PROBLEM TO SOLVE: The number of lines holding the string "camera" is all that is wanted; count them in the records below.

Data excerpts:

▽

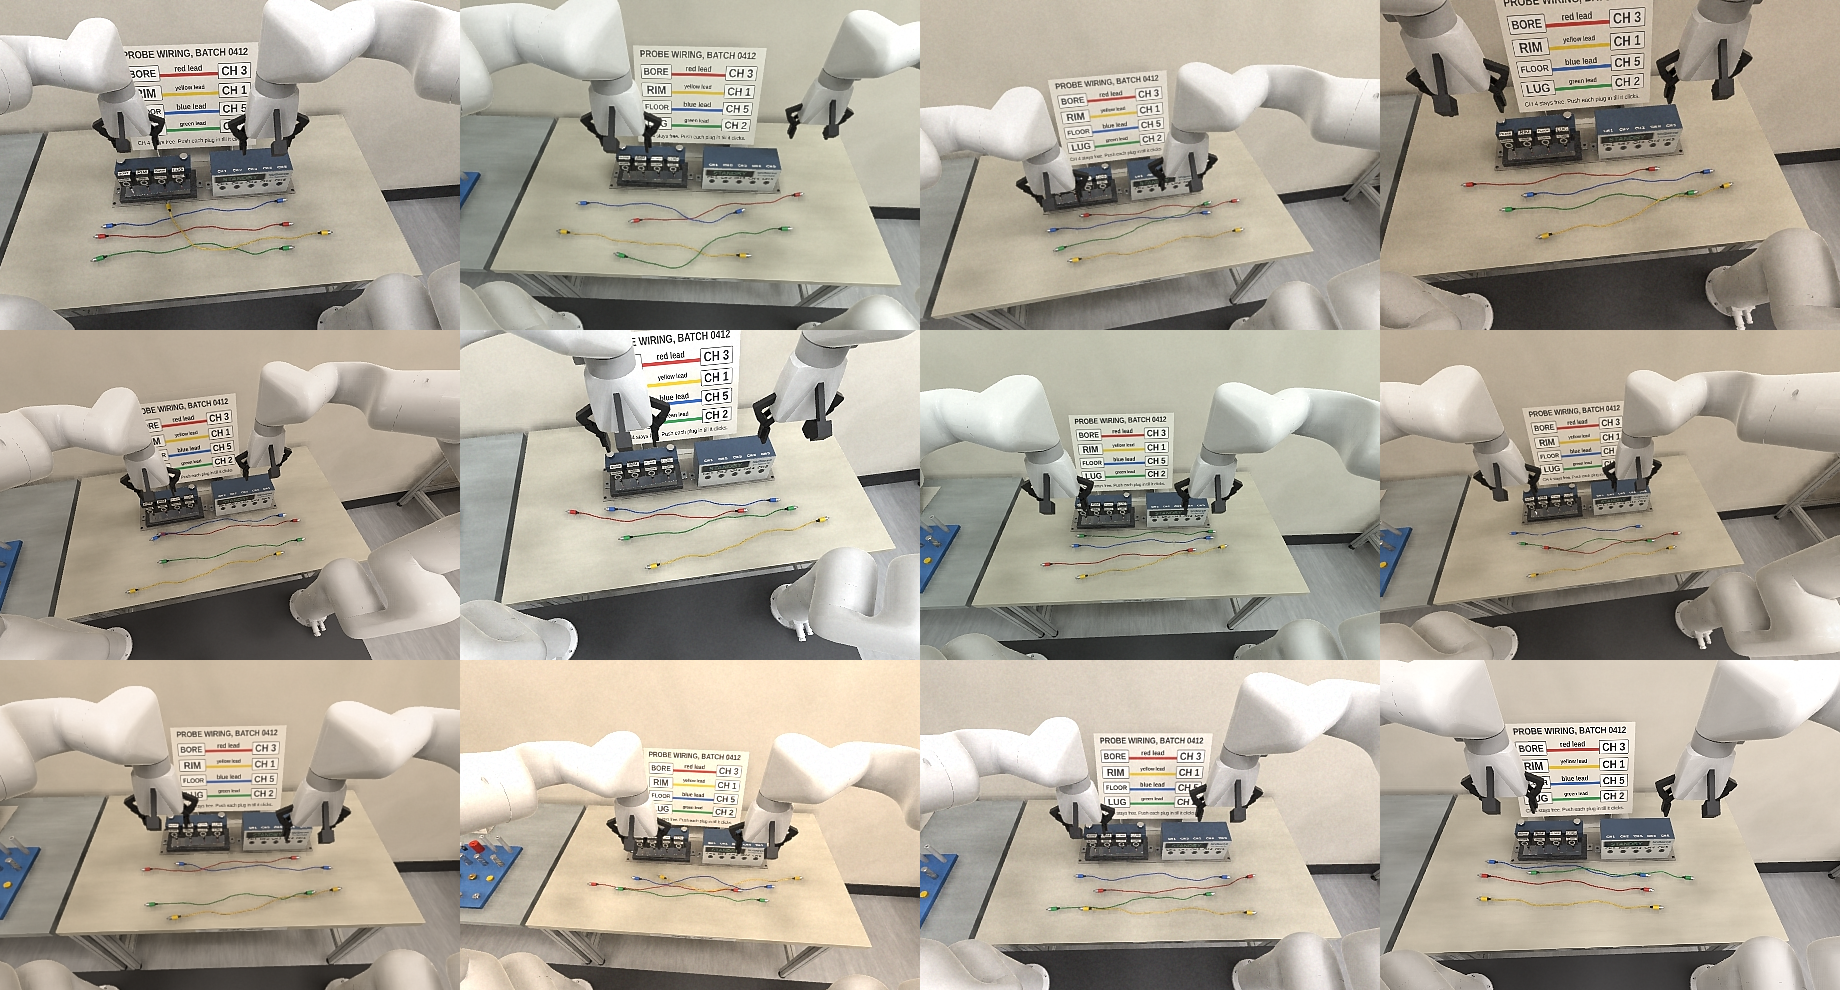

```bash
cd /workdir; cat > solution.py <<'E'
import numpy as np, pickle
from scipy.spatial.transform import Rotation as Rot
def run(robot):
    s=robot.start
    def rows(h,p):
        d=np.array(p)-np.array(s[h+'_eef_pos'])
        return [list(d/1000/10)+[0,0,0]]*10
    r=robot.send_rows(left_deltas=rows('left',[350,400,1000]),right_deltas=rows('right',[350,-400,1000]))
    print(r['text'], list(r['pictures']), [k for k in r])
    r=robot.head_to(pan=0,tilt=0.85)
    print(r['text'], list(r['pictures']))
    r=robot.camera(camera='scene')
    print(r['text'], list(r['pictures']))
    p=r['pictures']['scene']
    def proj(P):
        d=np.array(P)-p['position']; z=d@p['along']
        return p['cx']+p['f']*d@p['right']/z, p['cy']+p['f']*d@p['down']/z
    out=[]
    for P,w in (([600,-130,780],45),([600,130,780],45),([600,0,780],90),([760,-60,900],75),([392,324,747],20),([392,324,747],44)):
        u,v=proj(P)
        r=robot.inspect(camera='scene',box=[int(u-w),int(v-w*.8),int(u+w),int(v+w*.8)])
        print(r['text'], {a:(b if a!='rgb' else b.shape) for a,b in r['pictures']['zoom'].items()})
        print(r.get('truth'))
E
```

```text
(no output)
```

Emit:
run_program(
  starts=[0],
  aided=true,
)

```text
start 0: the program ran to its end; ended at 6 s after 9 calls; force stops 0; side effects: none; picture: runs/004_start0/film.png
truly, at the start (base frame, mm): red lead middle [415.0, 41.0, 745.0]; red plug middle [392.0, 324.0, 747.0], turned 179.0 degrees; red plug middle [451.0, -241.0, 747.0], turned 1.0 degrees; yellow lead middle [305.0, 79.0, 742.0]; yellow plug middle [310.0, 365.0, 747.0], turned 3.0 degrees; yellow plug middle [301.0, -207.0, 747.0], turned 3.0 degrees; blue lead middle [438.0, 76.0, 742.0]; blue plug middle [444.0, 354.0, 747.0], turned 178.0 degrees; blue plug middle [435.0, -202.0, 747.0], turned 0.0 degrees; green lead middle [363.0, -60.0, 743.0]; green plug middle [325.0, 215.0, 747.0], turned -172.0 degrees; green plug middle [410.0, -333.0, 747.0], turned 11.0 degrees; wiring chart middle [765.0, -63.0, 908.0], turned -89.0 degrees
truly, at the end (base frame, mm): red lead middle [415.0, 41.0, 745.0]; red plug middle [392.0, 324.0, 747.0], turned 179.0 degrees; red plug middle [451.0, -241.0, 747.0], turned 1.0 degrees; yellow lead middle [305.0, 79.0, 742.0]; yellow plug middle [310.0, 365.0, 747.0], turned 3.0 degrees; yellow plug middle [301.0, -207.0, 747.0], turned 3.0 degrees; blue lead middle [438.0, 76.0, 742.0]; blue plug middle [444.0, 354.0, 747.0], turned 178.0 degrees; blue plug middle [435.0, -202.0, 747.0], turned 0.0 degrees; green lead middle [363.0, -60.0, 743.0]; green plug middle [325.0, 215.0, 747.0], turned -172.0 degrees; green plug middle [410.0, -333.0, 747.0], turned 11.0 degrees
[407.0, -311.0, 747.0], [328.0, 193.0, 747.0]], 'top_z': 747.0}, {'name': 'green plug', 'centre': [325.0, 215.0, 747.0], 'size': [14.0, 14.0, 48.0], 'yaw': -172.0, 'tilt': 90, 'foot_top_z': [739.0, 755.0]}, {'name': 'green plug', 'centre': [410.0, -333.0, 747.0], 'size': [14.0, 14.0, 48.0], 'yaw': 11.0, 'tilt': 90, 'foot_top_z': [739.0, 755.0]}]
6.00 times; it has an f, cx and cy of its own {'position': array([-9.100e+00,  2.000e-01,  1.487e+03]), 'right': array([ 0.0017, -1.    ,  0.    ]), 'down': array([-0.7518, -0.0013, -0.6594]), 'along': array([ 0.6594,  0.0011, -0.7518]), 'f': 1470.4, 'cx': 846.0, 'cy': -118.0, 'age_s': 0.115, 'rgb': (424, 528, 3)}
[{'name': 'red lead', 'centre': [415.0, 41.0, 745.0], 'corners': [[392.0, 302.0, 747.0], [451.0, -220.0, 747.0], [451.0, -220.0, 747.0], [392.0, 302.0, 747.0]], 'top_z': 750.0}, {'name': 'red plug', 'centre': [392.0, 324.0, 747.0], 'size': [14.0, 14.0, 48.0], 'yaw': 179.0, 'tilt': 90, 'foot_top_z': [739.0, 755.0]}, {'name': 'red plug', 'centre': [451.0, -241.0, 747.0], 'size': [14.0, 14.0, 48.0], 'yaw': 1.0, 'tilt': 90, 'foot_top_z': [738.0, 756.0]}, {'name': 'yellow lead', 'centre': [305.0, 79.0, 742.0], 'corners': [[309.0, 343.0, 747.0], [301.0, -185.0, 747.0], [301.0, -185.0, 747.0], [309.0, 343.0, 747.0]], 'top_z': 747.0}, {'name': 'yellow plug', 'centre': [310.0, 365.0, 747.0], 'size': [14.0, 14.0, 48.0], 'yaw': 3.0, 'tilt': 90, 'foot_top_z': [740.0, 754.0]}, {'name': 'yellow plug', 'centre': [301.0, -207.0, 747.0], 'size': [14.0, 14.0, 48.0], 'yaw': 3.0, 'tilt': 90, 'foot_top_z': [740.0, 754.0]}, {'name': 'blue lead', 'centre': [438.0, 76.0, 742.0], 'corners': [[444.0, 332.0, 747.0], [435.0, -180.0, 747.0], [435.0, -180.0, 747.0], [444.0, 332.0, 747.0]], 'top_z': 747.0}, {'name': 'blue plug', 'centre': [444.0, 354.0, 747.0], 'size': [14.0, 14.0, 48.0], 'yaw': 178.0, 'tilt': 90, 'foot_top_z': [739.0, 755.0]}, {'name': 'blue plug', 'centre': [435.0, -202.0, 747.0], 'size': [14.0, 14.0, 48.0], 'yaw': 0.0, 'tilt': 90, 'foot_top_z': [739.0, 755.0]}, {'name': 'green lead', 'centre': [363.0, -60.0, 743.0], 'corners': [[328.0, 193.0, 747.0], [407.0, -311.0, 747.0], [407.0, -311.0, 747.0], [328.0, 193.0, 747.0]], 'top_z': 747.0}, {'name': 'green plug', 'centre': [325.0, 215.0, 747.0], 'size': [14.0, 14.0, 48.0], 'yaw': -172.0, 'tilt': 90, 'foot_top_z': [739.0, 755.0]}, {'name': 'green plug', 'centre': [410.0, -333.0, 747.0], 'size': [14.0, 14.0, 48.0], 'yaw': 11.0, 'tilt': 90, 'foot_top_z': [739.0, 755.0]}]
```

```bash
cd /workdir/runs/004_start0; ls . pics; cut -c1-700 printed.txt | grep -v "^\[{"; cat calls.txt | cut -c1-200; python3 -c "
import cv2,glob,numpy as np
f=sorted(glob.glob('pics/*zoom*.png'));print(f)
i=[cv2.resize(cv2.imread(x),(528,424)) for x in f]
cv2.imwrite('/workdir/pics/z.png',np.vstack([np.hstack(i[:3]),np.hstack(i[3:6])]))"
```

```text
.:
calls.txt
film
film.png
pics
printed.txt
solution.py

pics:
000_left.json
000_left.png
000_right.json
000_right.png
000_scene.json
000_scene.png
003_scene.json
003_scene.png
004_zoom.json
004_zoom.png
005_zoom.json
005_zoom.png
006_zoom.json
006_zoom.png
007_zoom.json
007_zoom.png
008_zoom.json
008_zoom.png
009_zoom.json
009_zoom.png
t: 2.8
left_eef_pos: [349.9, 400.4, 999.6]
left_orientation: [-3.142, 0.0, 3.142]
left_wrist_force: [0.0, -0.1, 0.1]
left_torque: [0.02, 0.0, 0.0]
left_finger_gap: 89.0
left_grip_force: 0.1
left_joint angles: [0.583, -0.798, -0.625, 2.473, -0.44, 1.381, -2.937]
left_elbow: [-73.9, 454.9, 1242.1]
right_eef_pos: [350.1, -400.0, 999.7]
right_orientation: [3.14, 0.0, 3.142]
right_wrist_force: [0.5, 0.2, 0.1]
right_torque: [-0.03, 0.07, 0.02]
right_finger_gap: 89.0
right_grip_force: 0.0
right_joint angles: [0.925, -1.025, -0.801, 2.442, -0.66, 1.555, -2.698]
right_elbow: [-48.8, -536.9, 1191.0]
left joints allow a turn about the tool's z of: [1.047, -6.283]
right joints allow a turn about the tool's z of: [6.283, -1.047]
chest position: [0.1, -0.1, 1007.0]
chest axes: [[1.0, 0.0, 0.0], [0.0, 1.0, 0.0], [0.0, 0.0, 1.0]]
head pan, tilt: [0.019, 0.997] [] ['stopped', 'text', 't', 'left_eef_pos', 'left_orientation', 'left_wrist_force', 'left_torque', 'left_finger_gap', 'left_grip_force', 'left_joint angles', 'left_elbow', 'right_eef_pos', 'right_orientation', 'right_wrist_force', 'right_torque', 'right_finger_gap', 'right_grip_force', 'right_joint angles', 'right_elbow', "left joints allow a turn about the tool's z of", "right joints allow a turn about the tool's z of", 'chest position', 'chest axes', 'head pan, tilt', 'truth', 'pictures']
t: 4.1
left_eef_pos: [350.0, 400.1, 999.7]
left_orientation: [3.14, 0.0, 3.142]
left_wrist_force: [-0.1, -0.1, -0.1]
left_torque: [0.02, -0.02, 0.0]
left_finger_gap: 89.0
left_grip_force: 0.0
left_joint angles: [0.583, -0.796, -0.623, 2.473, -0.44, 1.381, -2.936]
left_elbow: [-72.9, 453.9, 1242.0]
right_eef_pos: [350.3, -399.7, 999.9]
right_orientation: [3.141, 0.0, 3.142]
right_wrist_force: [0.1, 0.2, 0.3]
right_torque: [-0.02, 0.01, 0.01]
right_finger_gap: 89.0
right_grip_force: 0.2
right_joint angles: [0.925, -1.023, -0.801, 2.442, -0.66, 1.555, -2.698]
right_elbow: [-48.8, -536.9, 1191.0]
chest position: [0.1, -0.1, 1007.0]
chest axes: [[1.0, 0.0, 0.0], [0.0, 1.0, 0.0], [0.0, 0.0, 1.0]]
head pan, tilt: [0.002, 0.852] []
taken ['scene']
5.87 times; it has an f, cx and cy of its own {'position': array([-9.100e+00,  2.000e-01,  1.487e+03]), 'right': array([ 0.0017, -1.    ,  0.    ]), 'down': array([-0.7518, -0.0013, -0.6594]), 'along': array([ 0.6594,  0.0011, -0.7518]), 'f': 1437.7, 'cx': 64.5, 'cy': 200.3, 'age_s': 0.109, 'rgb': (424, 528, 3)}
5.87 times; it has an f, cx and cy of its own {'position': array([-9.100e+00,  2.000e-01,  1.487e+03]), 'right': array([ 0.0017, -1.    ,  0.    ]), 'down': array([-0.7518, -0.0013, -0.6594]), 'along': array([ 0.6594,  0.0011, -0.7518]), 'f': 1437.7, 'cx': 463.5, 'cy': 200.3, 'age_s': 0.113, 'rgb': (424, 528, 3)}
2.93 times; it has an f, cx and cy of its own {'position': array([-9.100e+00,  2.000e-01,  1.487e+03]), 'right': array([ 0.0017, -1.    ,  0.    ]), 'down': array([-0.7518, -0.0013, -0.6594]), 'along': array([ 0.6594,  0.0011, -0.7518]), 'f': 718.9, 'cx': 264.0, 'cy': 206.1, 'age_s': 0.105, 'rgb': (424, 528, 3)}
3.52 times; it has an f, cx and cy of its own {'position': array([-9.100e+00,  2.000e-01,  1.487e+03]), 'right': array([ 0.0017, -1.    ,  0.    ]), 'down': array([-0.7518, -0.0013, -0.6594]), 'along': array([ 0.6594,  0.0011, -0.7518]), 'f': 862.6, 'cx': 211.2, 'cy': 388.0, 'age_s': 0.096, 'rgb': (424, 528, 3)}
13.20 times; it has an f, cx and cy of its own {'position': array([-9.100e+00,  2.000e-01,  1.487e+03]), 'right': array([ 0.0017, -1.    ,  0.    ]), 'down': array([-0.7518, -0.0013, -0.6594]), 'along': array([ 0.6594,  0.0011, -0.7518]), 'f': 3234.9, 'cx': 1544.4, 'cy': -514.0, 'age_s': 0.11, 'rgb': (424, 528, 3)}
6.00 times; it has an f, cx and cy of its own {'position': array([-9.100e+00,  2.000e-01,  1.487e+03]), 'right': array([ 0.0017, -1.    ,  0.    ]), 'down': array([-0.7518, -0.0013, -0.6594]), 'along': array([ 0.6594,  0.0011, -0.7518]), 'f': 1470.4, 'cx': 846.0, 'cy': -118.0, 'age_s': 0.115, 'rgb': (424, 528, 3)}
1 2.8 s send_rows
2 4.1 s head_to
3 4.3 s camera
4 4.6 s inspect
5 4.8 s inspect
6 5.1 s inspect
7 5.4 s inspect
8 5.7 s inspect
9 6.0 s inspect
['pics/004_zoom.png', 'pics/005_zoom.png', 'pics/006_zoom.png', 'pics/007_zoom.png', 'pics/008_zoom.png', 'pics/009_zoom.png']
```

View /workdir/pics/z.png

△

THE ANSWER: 3